Sierra Leone happens to be a country that has been experiencing dreadful climate change effects in recent years. There are a plethora of state and non-state actors that do make varied, and unfortunately not too very successful attempts to mitigate the scourge of climate changes, especially in the provision of water services in the country.
As much as state authorities take primacy in making decisions to enhance the resilience of communities to harmful climate change hazards, ordinary citizens and other organized non-state actors too have been contributing significantly over the years in achieving the desired goal. It has been discovered that the inadequate, if not lack of harmonization of strategies and collaboration among the diverse state and non-state actors makes it daunting to efficiently checkmate the hazardous effects of climate changes in the country. Alarmingly, up to 30% of all Sierra Leonean schools are managed without running water.
Planning, including communication to combat unfavourable climate change effects to water services has been lopsided and disjointed, and so is the implementation of programmes at the community levels. Generally, referencing the AMCOW/WHO/JMP, 57% of the country’s population has access to safe drinking water. Despite serious efforts, Sierra Leone has not been successful in meeting its target to cut by 50% the segment of the population that goes without adequate sanitation and safe drinking water.
To further show the density of the water crisis, in a study undertaken by WASH-Net, Ministry of Water Resources, Freetown WASH Consortium and Guma Valley Water Company, of a total of 19 water catchment areas explored, all have been defiled/poached by citizens for cultivation and construction purposes.
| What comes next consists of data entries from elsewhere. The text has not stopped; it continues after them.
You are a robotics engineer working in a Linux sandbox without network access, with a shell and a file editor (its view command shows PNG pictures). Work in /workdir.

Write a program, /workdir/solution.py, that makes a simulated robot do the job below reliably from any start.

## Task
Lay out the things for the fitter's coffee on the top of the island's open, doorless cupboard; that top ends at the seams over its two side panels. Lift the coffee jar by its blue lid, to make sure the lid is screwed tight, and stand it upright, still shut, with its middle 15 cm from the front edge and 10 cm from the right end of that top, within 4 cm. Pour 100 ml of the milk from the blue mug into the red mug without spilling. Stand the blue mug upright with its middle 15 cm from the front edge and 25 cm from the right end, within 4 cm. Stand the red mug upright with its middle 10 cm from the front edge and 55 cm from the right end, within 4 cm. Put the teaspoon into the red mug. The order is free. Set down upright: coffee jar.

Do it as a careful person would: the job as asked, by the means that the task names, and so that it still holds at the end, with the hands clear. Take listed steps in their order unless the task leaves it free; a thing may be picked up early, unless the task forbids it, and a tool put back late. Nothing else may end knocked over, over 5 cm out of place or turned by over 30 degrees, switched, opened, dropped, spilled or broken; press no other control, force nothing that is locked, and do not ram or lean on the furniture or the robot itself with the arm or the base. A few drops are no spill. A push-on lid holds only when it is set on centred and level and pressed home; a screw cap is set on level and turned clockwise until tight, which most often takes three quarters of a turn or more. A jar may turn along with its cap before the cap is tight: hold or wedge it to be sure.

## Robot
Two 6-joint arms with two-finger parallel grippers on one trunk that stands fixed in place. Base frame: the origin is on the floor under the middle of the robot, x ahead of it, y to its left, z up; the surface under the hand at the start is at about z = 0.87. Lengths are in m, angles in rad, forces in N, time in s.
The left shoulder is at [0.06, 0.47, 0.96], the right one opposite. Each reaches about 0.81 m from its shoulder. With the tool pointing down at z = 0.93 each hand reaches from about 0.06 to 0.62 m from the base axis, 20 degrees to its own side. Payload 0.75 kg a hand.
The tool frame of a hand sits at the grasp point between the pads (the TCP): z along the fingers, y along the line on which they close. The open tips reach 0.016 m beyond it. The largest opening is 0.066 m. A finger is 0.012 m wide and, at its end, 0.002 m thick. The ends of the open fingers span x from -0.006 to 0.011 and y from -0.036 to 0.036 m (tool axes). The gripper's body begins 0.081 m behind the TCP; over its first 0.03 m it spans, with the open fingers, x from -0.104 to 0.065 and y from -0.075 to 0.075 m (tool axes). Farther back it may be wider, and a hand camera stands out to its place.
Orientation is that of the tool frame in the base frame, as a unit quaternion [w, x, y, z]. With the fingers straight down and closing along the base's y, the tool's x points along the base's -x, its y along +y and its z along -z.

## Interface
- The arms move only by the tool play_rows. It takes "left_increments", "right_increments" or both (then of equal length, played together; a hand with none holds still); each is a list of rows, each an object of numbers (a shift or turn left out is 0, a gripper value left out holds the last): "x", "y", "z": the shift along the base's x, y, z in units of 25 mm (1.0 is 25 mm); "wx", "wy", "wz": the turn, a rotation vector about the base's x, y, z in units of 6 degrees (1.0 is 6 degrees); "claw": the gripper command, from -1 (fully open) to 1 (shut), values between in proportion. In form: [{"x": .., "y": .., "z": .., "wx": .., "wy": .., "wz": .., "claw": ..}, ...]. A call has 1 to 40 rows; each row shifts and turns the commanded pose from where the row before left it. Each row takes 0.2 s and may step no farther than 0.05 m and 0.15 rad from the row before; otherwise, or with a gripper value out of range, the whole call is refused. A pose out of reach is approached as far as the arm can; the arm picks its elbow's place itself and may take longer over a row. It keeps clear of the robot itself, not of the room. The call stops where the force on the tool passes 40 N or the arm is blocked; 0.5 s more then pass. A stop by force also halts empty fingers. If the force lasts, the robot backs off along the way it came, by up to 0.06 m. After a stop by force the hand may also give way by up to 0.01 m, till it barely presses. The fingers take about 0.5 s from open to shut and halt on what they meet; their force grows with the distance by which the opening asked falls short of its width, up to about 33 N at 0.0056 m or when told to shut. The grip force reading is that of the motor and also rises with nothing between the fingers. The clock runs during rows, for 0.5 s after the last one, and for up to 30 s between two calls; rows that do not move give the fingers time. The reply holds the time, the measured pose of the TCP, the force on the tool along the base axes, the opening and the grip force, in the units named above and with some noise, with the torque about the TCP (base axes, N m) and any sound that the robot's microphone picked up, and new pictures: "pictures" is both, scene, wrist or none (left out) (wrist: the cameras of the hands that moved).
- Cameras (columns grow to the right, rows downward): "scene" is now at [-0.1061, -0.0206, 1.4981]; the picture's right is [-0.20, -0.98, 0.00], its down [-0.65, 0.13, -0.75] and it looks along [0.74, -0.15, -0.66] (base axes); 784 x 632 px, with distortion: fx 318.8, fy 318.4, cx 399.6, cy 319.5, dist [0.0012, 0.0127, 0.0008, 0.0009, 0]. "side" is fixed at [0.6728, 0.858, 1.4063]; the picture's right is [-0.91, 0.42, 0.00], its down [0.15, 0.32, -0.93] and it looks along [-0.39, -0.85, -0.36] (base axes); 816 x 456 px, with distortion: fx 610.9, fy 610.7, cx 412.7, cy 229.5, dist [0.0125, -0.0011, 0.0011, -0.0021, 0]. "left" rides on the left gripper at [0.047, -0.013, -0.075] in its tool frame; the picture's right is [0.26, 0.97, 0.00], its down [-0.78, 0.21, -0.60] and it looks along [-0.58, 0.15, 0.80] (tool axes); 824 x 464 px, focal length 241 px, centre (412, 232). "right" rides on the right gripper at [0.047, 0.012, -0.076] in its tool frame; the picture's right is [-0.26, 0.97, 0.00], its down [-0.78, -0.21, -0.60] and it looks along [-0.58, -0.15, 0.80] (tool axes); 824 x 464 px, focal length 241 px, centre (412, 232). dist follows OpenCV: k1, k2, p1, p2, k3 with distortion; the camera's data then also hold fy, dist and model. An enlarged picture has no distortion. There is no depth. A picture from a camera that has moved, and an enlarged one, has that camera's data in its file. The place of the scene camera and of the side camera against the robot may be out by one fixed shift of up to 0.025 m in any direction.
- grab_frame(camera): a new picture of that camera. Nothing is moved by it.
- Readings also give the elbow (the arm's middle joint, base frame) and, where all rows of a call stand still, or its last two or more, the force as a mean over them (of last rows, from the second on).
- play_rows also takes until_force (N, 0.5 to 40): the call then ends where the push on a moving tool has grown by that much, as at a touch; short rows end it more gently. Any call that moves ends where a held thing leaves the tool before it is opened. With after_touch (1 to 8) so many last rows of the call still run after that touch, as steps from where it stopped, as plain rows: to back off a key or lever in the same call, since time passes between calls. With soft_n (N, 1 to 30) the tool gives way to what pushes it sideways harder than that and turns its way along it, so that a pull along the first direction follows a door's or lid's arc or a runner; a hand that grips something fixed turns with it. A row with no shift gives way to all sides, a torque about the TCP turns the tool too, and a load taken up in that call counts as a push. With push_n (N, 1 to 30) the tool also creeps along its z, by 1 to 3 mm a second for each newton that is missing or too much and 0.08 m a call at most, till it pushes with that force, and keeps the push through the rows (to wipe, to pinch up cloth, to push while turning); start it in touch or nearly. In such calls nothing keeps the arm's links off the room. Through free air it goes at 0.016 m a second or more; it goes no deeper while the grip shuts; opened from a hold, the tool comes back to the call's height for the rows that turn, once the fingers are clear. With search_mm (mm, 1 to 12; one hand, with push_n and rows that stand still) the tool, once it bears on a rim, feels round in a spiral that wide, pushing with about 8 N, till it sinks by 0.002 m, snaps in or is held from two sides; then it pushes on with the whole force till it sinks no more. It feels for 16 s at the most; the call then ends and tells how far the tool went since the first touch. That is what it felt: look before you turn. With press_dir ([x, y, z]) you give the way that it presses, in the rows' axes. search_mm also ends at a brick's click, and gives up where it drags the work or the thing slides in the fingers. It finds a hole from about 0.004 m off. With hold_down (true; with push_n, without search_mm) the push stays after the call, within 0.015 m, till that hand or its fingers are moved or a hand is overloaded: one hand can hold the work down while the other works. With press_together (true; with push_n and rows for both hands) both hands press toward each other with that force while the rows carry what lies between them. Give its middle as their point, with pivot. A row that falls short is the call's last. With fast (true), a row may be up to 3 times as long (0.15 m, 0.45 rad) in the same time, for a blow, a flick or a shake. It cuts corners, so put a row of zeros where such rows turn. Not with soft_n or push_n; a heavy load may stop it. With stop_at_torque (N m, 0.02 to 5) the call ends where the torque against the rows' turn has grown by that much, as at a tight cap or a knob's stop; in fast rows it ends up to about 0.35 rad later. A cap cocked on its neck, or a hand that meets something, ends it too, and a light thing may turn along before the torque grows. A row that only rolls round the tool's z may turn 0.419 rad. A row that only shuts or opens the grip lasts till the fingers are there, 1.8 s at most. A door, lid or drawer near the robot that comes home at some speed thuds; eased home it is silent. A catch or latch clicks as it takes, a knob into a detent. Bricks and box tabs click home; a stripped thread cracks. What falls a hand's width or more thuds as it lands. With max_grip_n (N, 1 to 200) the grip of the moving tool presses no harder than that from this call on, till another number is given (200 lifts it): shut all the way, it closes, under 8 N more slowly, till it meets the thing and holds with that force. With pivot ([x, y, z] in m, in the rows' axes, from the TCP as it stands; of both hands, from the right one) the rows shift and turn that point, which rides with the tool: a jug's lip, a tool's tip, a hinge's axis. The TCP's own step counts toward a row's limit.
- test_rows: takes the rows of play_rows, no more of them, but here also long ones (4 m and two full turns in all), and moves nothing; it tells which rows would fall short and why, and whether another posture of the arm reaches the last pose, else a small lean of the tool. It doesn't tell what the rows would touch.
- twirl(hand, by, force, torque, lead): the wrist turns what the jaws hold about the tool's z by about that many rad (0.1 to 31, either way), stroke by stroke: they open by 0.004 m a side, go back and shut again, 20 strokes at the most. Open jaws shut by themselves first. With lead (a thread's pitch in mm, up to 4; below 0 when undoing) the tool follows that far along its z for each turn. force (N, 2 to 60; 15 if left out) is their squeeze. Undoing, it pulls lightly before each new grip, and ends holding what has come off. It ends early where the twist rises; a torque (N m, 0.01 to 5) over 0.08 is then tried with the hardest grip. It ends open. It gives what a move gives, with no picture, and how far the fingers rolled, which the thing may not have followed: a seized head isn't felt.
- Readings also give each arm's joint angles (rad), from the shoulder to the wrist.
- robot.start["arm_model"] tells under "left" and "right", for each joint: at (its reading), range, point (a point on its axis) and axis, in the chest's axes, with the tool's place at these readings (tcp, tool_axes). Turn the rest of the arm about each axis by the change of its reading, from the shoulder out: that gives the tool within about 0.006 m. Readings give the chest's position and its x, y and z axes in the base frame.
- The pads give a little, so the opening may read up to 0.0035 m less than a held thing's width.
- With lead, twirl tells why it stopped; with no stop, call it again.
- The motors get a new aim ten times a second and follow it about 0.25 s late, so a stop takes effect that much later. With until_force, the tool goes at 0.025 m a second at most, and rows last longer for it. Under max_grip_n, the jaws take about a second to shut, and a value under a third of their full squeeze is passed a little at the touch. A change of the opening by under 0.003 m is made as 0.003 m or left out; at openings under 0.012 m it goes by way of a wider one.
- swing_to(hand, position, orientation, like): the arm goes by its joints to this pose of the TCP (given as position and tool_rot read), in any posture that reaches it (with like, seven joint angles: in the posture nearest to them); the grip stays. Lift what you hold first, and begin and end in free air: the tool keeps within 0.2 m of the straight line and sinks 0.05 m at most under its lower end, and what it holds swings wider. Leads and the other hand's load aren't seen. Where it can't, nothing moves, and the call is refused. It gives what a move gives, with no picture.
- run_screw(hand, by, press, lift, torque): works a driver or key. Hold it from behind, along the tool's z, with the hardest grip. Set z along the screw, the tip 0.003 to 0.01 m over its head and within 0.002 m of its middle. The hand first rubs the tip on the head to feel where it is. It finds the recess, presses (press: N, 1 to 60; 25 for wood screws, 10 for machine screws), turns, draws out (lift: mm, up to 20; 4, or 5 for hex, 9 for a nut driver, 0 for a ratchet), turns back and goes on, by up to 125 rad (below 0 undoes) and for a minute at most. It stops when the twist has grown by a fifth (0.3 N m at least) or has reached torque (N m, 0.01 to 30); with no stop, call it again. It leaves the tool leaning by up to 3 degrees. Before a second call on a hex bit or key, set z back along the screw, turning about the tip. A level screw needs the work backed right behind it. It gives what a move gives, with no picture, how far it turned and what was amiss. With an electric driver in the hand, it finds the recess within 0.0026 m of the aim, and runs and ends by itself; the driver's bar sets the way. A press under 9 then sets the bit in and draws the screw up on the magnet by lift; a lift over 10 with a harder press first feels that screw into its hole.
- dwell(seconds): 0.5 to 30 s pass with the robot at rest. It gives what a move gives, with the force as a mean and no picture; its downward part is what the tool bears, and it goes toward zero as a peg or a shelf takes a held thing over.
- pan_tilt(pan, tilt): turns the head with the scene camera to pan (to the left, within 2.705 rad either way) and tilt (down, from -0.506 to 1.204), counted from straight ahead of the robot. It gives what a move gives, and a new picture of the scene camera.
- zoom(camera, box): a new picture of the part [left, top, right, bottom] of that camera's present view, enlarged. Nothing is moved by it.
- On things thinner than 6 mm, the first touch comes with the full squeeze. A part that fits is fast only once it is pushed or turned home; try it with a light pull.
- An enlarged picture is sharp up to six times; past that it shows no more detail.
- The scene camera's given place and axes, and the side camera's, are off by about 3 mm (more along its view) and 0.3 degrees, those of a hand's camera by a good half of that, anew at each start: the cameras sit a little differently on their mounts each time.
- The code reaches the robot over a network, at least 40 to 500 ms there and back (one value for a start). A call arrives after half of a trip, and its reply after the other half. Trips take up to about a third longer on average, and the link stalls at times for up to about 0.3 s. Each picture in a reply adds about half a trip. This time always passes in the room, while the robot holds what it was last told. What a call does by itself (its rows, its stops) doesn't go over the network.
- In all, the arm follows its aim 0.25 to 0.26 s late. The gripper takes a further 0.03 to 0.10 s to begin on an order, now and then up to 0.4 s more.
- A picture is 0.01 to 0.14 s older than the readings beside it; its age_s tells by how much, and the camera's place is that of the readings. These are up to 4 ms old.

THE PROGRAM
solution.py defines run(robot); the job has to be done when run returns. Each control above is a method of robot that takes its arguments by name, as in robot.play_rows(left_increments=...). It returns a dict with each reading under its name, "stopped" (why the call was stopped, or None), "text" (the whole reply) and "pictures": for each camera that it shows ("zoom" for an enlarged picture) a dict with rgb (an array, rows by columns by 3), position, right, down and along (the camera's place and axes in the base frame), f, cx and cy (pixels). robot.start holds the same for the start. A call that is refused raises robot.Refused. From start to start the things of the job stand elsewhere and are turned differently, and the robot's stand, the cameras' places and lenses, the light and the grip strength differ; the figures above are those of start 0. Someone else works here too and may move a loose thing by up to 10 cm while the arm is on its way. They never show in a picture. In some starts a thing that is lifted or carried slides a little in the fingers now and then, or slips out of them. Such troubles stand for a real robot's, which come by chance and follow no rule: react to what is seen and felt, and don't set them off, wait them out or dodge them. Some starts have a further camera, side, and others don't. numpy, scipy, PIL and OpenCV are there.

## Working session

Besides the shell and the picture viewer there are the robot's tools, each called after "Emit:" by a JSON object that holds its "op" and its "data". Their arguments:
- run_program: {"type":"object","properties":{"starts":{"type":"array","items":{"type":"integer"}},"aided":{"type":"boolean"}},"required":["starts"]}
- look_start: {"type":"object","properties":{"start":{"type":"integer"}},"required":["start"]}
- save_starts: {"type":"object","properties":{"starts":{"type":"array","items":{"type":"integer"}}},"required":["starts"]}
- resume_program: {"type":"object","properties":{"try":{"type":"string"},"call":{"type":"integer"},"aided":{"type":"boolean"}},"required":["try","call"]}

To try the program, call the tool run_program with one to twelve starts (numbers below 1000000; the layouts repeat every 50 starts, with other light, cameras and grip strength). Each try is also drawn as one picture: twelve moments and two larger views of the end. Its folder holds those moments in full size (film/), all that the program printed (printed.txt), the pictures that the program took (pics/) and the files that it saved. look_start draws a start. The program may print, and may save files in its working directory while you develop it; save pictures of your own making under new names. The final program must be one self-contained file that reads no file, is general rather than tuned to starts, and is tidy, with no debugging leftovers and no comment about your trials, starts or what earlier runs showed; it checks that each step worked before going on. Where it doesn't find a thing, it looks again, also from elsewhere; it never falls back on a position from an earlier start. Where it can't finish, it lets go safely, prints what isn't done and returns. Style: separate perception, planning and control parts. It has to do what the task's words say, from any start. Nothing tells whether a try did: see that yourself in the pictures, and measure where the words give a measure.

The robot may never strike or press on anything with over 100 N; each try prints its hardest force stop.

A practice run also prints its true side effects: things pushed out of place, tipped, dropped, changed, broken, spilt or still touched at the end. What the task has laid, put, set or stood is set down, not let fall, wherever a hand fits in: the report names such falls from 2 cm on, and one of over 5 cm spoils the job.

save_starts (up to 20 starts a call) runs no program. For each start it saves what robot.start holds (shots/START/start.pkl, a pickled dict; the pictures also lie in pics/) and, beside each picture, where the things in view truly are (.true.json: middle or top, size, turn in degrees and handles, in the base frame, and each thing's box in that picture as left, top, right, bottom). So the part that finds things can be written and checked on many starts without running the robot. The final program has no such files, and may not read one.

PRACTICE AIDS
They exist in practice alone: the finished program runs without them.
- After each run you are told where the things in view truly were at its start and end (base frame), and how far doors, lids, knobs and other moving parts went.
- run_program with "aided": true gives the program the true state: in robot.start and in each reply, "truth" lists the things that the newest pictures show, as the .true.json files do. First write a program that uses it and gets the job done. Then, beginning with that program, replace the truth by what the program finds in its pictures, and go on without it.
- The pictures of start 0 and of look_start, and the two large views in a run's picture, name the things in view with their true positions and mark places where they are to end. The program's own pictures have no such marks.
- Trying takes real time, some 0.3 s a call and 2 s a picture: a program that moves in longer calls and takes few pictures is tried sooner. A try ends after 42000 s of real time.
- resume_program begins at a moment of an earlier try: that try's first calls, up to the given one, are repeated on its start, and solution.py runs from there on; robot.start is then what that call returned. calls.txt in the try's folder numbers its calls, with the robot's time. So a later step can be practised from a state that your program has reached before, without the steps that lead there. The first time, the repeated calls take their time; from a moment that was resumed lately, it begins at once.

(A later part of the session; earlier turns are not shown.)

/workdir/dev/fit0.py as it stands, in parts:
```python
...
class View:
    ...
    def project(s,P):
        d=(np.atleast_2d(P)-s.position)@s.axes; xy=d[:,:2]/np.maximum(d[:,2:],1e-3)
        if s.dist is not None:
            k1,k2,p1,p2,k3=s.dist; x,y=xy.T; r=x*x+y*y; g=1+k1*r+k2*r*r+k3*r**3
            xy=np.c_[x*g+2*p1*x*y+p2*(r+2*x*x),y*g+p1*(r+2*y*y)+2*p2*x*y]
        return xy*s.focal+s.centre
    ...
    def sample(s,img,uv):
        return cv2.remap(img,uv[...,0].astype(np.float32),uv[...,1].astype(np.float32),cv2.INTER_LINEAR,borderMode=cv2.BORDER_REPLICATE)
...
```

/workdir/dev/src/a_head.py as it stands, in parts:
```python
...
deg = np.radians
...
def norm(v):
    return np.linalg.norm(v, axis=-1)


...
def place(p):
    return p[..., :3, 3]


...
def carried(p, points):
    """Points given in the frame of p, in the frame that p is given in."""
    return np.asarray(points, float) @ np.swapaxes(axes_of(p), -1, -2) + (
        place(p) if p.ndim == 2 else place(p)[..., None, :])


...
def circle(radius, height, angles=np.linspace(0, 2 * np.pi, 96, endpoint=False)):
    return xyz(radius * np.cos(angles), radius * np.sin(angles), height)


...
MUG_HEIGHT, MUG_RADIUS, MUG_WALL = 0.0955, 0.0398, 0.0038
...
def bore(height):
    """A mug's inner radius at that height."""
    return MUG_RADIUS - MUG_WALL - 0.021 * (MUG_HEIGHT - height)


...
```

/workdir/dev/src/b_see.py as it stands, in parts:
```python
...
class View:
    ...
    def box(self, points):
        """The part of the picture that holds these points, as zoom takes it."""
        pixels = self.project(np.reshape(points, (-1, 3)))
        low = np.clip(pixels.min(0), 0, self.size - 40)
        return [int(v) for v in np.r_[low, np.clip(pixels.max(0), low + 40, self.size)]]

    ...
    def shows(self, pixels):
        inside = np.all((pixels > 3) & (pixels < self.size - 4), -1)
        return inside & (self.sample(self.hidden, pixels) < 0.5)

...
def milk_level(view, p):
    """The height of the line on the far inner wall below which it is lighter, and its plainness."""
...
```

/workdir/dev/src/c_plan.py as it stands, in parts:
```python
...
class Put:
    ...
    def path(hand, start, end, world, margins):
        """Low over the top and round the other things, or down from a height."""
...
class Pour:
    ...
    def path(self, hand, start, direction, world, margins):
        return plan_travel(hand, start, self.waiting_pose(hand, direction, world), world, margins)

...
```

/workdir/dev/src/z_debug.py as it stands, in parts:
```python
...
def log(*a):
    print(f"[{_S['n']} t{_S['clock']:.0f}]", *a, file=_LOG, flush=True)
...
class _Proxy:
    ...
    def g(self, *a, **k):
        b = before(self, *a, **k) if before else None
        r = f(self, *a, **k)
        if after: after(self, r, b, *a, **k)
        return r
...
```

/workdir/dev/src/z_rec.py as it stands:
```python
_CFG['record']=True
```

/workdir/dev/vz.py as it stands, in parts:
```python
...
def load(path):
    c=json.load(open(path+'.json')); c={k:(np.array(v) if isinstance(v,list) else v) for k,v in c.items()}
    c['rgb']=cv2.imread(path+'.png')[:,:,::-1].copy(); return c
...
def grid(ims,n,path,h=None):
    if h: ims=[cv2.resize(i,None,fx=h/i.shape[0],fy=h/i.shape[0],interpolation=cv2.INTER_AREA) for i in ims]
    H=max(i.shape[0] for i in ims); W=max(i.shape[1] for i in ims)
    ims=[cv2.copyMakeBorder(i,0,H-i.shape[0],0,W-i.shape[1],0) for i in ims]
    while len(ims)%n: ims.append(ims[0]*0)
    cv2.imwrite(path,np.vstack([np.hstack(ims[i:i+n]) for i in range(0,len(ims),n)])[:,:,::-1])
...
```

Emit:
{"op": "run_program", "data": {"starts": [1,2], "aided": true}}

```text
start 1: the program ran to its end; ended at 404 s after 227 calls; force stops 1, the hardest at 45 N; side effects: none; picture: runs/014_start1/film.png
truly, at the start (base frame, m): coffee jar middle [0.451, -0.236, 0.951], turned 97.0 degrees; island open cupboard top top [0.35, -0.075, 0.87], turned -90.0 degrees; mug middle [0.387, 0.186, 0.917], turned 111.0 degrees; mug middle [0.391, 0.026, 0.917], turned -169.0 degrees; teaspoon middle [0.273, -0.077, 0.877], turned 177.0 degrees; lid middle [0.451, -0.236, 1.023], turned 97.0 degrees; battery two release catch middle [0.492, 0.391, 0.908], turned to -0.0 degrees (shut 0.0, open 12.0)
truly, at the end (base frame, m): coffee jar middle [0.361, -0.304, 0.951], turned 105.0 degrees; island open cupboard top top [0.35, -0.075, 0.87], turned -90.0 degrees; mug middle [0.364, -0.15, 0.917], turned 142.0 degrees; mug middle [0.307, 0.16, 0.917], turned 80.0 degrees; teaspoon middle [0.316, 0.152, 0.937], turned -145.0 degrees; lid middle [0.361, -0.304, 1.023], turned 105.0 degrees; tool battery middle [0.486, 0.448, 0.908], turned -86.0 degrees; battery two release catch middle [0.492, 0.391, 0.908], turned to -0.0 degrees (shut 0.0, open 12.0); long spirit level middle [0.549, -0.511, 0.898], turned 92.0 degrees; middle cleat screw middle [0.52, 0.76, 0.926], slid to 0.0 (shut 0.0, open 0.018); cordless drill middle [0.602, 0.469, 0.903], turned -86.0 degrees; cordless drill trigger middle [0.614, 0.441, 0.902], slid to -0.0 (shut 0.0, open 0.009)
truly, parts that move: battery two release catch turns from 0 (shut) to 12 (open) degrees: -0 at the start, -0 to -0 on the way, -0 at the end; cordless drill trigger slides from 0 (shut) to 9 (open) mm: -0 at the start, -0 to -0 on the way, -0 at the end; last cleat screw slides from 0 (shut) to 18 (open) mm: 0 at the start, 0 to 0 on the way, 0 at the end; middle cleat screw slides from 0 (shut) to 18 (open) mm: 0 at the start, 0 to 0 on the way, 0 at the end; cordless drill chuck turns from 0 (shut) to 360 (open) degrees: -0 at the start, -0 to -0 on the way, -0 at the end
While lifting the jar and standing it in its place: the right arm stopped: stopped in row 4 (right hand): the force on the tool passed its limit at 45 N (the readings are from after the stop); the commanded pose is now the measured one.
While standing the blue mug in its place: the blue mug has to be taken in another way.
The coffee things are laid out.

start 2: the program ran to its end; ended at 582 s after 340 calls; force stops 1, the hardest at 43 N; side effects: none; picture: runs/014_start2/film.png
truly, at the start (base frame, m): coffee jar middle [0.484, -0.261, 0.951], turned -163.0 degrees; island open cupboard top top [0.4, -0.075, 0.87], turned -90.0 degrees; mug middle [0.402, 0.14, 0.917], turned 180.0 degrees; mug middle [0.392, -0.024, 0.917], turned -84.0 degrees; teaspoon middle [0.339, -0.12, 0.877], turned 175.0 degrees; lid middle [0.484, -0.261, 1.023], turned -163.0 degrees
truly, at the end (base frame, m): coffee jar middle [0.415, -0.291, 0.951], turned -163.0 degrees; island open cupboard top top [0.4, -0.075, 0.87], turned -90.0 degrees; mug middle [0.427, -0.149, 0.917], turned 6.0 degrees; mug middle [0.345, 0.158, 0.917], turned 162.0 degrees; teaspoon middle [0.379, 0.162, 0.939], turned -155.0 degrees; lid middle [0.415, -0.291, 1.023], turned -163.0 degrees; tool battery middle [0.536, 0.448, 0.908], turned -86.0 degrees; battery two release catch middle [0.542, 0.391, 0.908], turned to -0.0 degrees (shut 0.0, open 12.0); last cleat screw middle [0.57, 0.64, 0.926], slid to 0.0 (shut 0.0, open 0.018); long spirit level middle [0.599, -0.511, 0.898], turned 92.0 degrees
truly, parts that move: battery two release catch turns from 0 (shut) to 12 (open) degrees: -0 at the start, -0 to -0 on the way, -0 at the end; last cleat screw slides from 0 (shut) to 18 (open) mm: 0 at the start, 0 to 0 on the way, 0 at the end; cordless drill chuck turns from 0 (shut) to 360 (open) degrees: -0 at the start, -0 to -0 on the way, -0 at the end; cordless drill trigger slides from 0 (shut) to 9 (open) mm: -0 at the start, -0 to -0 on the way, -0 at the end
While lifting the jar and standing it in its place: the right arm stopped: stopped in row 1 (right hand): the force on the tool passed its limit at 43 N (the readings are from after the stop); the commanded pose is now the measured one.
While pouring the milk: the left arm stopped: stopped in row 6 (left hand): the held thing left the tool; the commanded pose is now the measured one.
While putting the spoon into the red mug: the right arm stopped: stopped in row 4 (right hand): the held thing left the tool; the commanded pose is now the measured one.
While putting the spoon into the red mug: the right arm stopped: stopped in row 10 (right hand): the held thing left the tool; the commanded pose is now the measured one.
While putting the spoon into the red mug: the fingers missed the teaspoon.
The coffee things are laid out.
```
It gets frightening to realise that 79% of these water catchment areas have dried up; 59% have been lost to construction of houses, cultivation, and timber logging; The Water Sanitation and Hygiene Network (WASH-Net) 2014 report records that an alarming 14% of all children who die under five years is as a consequence of water related diseases like diarrhea.
This project strives to hone the capacities of the various state and non-state actors on what is practically required to do to stem the bad effects of climate changes to water services provision, and to also foster synergies and healthy information sharing and cooperation amongst them to achieve the objectives of the project. The relevant climate change and water services state and non-state institutions would be strengthened; the full awareness of all the actors raised on adaptive climate change measures; and a better working relationships forged – all with the intention of putting the effects of climate change to water services provisions in check.